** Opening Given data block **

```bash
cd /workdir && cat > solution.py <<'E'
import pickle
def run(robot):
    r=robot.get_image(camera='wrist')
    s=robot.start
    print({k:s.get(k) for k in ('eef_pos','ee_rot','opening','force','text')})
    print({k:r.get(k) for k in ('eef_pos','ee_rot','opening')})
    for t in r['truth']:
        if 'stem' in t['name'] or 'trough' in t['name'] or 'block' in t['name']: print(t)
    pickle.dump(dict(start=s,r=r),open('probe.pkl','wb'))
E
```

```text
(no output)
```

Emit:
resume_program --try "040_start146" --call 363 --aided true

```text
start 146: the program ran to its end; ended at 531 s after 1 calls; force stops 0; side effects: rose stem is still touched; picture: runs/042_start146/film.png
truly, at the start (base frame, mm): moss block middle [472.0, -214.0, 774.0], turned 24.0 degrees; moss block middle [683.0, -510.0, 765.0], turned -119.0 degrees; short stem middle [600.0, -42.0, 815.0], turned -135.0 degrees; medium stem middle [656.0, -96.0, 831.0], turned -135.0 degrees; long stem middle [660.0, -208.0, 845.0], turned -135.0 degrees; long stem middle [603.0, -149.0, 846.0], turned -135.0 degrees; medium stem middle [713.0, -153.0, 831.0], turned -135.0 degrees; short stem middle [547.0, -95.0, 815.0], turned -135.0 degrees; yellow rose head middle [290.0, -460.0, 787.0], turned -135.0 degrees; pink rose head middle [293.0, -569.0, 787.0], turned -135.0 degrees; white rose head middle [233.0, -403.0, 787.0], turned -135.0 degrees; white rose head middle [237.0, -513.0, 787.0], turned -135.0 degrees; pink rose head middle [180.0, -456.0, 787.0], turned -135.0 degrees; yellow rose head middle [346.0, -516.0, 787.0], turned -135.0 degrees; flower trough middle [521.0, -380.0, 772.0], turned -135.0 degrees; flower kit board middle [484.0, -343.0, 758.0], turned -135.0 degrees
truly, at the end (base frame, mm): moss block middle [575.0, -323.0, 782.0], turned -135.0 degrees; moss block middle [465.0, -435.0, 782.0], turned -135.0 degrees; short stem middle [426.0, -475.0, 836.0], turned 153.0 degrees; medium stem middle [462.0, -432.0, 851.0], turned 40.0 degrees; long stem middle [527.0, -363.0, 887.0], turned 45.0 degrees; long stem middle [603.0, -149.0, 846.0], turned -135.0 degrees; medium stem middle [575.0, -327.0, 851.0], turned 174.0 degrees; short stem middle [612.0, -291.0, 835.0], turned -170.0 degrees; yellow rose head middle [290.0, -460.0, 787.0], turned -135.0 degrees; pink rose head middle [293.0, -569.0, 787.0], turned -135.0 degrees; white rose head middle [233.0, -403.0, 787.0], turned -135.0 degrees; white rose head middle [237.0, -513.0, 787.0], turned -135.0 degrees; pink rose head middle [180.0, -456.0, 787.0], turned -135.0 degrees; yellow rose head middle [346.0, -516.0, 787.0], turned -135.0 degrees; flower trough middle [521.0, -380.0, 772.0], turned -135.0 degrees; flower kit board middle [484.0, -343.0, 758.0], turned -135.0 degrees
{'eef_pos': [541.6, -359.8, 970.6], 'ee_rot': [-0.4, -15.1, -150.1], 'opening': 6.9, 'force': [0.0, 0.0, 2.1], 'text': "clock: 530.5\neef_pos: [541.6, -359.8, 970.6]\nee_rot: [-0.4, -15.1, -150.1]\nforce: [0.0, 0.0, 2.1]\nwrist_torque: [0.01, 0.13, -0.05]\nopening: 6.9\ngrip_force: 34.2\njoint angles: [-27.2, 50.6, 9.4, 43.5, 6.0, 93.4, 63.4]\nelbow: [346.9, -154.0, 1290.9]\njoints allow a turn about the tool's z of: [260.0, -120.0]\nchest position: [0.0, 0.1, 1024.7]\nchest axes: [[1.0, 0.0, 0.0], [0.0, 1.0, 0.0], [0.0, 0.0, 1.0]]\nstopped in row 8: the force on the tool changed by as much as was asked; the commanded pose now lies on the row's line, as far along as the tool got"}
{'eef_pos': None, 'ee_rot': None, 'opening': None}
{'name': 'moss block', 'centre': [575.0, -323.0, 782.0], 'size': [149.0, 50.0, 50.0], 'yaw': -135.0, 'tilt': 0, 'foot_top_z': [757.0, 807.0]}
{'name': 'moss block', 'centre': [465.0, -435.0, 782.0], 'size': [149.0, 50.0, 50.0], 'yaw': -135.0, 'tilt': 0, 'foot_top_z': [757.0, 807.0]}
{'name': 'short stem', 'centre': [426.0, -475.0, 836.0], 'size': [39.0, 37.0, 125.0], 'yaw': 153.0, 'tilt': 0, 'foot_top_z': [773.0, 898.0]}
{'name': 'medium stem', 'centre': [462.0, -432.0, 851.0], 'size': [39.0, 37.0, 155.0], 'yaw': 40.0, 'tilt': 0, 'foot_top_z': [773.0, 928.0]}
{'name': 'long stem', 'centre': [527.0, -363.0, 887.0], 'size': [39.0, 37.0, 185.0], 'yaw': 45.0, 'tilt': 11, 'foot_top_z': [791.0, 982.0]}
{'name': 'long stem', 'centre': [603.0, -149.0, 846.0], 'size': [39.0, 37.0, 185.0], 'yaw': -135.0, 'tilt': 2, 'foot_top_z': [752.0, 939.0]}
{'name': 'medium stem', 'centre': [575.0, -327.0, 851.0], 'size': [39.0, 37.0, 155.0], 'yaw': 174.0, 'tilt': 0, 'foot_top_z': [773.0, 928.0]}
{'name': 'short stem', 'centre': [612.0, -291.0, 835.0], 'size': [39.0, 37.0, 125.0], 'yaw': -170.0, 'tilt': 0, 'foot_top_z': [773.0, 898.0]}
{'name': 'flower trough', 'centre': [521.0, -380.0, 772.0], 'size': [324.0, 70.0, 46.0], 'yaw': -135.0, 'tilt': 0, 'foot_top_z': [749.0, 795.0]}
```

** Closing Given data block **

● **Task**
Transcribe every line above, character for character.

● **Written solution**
```bash
cd /workdir && cat > solution.py <<'E'
import pickle
def run(robot):
    r=robot.get_image(camera='wrist')
    s=robot.start
    print({k:s.get(k) for k in ('eef_pos','ee_rot','opening','force','text')})
    print({k:r.get(k) for k in ('eef_pos','ee_rot','opening')})
    for t in r['truth']:
        if 'stem' in t['name'] or 'trough' in t['name'] or 'block' in t['name']: print(t)
    pickle.dump(dict(start=s,r=r),open('probe.pkl','wb'))
E
```

```text
(no output)
```

Emit:
resume_program --try "040_start146" --call 363 --aided true

```text
start 146: the program ran to its end; ended at 531 s after 1 calls; force stops 0; side effects: rose stem is still touched; picture: runs/042_start146/film.png
truly, at the start (base frame, mm): moss block middle [472.0, -214.0, 774.0], turned 24.0 degrees; moss block middle [683.0, -510.0, 765.0], turned -119.0 degrees; short stem middle [600.0, -42.0, 815.0], turned -135.0 degrees; medium stem middle [656.0, -96.0, 831.0], turned -135.0 degrees; long stem middle [660.0, -208.0, 845.0], turned -135.0 degrees; long stem middle [603.0, -149.0, 846.0], turned -135.0 degrees; medium stem middle [713.0, -153.0, 831.0], turned -135.0 degrees; short stem middle [547.0, -95.0, 815.0], turned -135.0 degrees; yellow rose head middle [290.0, -460.0, 787.0], turned -135.0 degrees; pink rose head middle [293.0, -569.0, 787.0], turned -135.0 degrees; white rose head middle [233.0, -403.0, 787.0], turned -135.0 degrees; white rose head middle [237.0, -513.0, 787.0], turned -135.0 degrees; pink rose head middle [180.0, -456.0, 787.0], turned -135.0 degrees; yellow rose head middle [346.0, -516.0, 787.0], turned -135.0 degrees; flower trough middle [521.0, -380.0, 772.0], turned -135.0 degrees; flower kit board middle [484.0, -343.0, 758.0], turned -135.0 degrees
truly, at the end (base frame, mm): moss block middle [575.0, -323.0, 782.0], turned -135.0 degrees; moss block middle [465.0, -435.0, 782.0], turned -135.0 degrees; short stem middle [426.0, -475.0, 836.0], turned 153.0 degrees; medium stem middle [462.0, -432.0, 851.0], turned 40.0 degrees; long stem middle [527.0, -363.0, 887.0], turned 45.0 degrees; long stem middle [603.0, -149.0, 846.0], turned -135.0 degrees; medium stem middle [575.0, -327.0, 851.0], turned 174.0 degrees; short stem middle [612.0, -291.0, 835.0], turned -170.0 degrees; yellow rose head middle [290.0, -460.0, 787.0], turned -135.0 degrees; pink rose head middle [293.0, -569.0, 787.0], turned -135.0 degrees; white rose head middle [233.0, -403.0, 787.0], turned -135.0 degrees; white rose head middle [237.0, -513.0, 787.0], turned -135.0 degrees; pink rose head middle [180.0, -456.0, 787.0], turned -135.0 degrees; yellow rose head middle [346.0, -516.0, 787.0], turned -135.0 degrees; flower trough middle [521.0, -380.0, 772.0], turned -135.0 degrees; flower kit board middle [484.0, -343.0, 758.0], turned -135.0 degrees
{'eef_pos': [541.6, -359.8, 970.6], 'ee_rot': [-0.4, -15.1, -150.1], 'opening': 6.9, 'force': [0.0, 0.0, 2.1], 'text': "clock: 530.5\neef_pos: [541.6, -359.8, 970.6]\nee_rot: [-0.4, -15.1, -150.1]\nforce: [0.0, 0.0, 2.1]\nwrist_torque: [0.01, 0.13, -0.05]\nopening: 6.9\ngrip_force: 34.2\njoint angles: [-27.2, 50.6, 9.4, 43.5, 6.0, 93.4, 63.4]\nelbow: [346.9, -154.0, 1290.9]\njoints allow a turn about the tool's z of: [260.0, -120.0]\nchest position: [0.0, 0.1, 1024.7]\nchest axes: [[1.0, 0.0, 0.0], [0.0, 1.0, 0.0], [0.0, 0.0, 1.0]]\nstopped in row 8: the force on the tool changed by as much as was asked; the commanded pose now lies on the row's line, as far along as the tool got"}
{'eef_pos': None, 'ee_rot': None, 'opening': None}
{'name': 'moss block', 'centre': [575.0, -323.0, 782.0], 'size': [149.0, 50.0, 50.0], 'yaw': -135.0, 'tilt': 0, 'foot_top_z': [757.0, 807.0]}
{'name': 'moss block', 'centre': [465.0, -435.0, 782.0], 'size': [149.0, 50.0, 50.0], 'yaw': -135.0, 'tilt': 0, 'foot_top_z': [757.0, 807.0]}
{'name': 'short stem', 'centre': [426.0, -475.0, 836.0], 'size': [39.0, 37.0, 125.0], 'yaw': 153.0, 'tilt': 0, 'foot_top_z': [773.0, 898.0]}
{'name': 'medium stem', 'centre': [462.0, -432.0, 851.0], 'size': [39.0, 37.0, 155.0], 'yaw': 40.0, 'tilt': 0, 'foot_top_z': [773.0, 928.0]}
{'name': 'long stem', 'centre': [527.0, -363.0, 887.0], 'size': [39.0, 37.0, 185.0], 'yaw': 45.0, 'tilt': 11, 'foot_top_z': [791.0, 982.0]}
{'name': 'long stem', 'centre': [603.0, -149.0, 846.0], 'size': [39.0, 37.0, 185.0], 'yaw': -135.0, 'tilt': 2, 'foot_top_z': [752.0, 939.0]}
{'name': 'medium stem', 'centre': [575.0, -327.0, 851.0], 'size': [39.0, 37.0, 155.0], 'yaw': 174.0, 'tilt': 0, 'foot_top_z': [773.0, 928.0]}
{'name': 'short stem', 'centre': [612.0, -291.0, 835.0], 'size': [39.0, 37.0, 125.0], 'yaw': -170.0, 'tilt': 0, 'foot_top_z': [773.0, 898.0]}
{'name': 'flower trough', 'centre': [521.0, -380.0, 772.0], 'size': [324.0, 70.0, 46.0], 'yaw': -135.0, 'tilt': 0, 'foot_top_z': [749.0, 795.0]}
```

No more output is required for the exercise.